Après trois ans à construire une réputation immaculée, le Français a peut-être laissé une première tache lors de cette première finale. « Il n’est pas aussi sympathique qu’on le pensait. Ça m’a un peu surpris, vu à quel point il semblait faire l’unanimité », constate l’éditorialiste Chris Broussard, sur Fox Sports. Il se retrouve confronté, à une échelle qu’il n’avait jamais connue, à la critique qui accompagne les grands joueurs et les grandes scènes.
D’espoir consensuel à star polarisante
À son arrivée dans la Ligue, Victor Wembanyama a fait l’unanimité. Il incarnait un renouveau pour la NBA, et une bouffée d’air frais par sa personnalité singulière. « C’est une personne spéciale » , résumait Gregg Popovich en octobre 2023. En quelques semaines, le légendaire entraîneur des Spurs était conquis. Tout le monde l’était.
Depuis, son image s’est nuancée. Pas brutalement, mais par degrés, au fil des victoires, jusqu’à atteindre son paroxysme en finale. Wembanyama a cessé d’être un espoir pour devenir l’un des visages de la Ligue. Avec ce nouveau statut est arrivé son lot d’exigences et de critiques.
Très mesurée lors de ses deux premières saisons, la star de San Antonio a gagné en assurance à mesure que son équipe et lui progressaient, quitte à devenir une figure plus polarisante. Ses commentaires sur les « meurtres de civils » commis par les agents de l’immigration américaine (ICE), à contre-courant d’une NBA discrète sur le sujet, lui ont notamment coûté une partie du public conservateur. Trois ans plus tôt, personne ne l’aurait imaginé. Mais aujourd’hui, Wembanyama divise.
Arrogance ou confiance ?
La ligne qui sépare la confiance de l’arrogance est très fine. En finale, le Français a marché sur cette ligne comme un funambule. « On a complètement dominé pendant la plus grande partie de la série » a-t-il analysé après la défaite de San Antonio au match 5 (94-90). Sur le plan statistique, c’est un constat : son équipe a mené au score 72 % du temps. Mais formulé après une défaite 1-4, ce même constat peut tout aussi bien passer pour de l’orgueil.

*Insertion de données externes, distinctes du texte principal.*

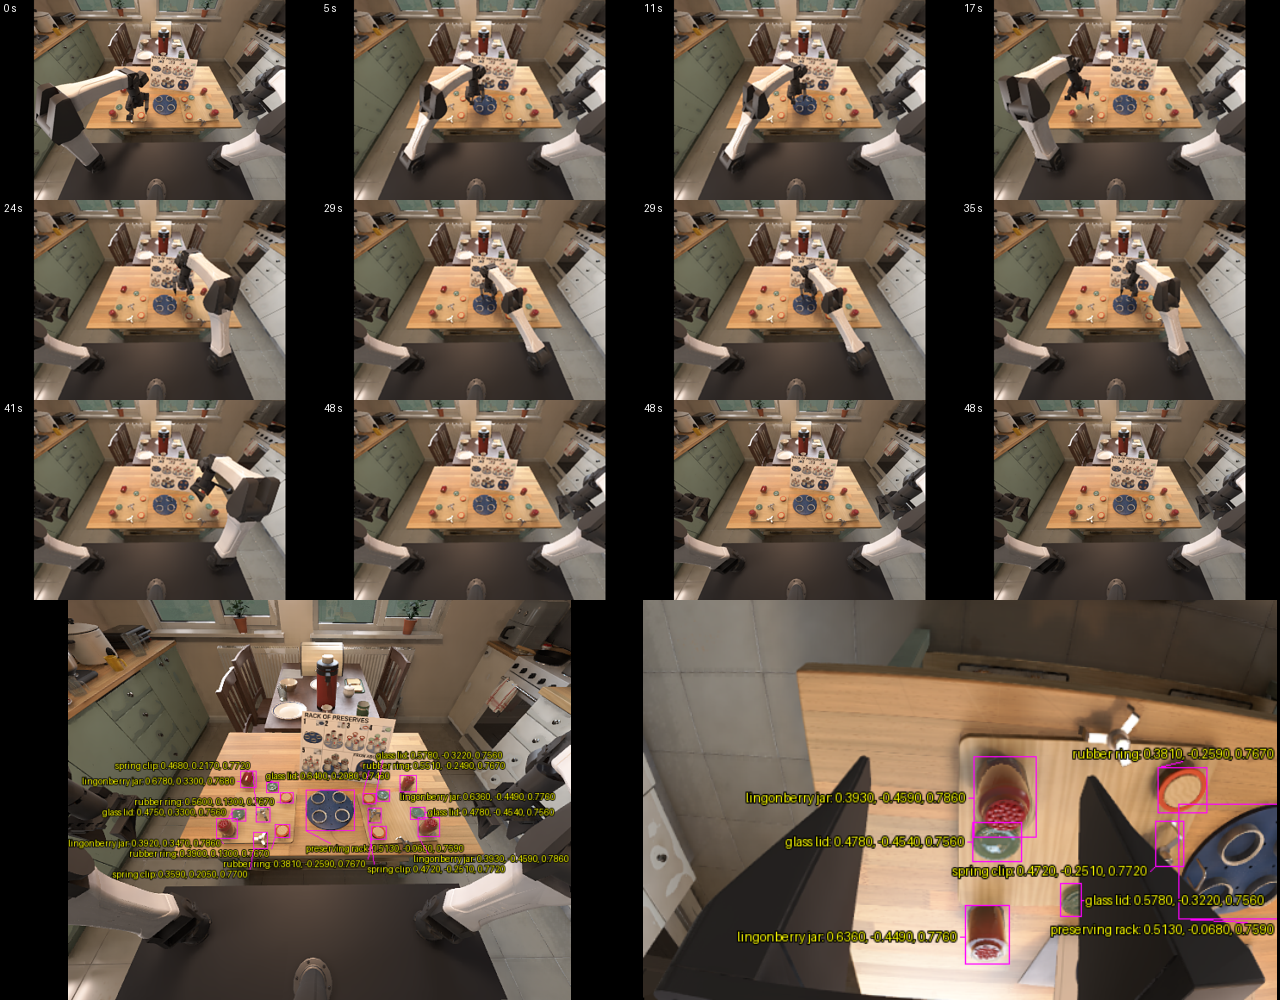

Plus tôt, mené 1-3, il avait promis le contraire de ce qui allait se produire : « Tout le monde sait qu’on va le faire. » Affirmer qu’on va renverser une situation désespérée n’a rien de dédaigneux, il est sans doute même nécessaire de s’en convaincre pour le rendre possible. Le problème réside dans le résultat qui a suivi. Si les Spurs avaient gagné, cette phrase serait aujourd’hui citée comme une prophétie. Dans la défaite, elle est désignée commeunexcès d’ego.
Dans le sport de haut niveau, l’ego est pourtant indispensable. « L’ego est tout. Sans ego, on n’a pas la détermination nécessaire pour réussir » , jugeait Michael Jordan en 1993. Reste à savoir où se situe la limite qui sépare l’ego sain du narcissisme, une frontière que chacun trace différemment, et qui décide aujourd’hui du jugement que beaucoup portent sur l’athlète.
Des gestes qui ont nourri la controverse
Davantage que les mots, ce sont les actions sur le terrain qui façonnent l’image d’un joueur. Et là aussi, le natif du Chesnay a écorné la sienne. Lui qui n’avait jamais commis de faute flagrante en carrière en a commis deux lors de ces play-offs, dont un coup de coude sur Naz Reid qui a fait polémique. D’autres gestes, non sifflés, ont nourri un sentiment d’injustice.
Sa provocation envers Mitchell Robinson, juste avant de subir la plus grande remontée de l’histoire des finales, restera comme l’image la plus clivante de la série. Encore une fois, tout est une question de résultat, et de limite : entre la compétitivité et l’effronterie, entre l’intensité physique et ce que les Américains appellent le « dirty ».
En finale, Wembanyama s’est fait ses premiers ennemis. Mais c’est aussi un rituel de passage pour les grands joueurs, qui ne font jamais l’unanimité. Le gentil extraterrestre a surtout rappelé qu’il était un être humain, avec les failles que cela implique.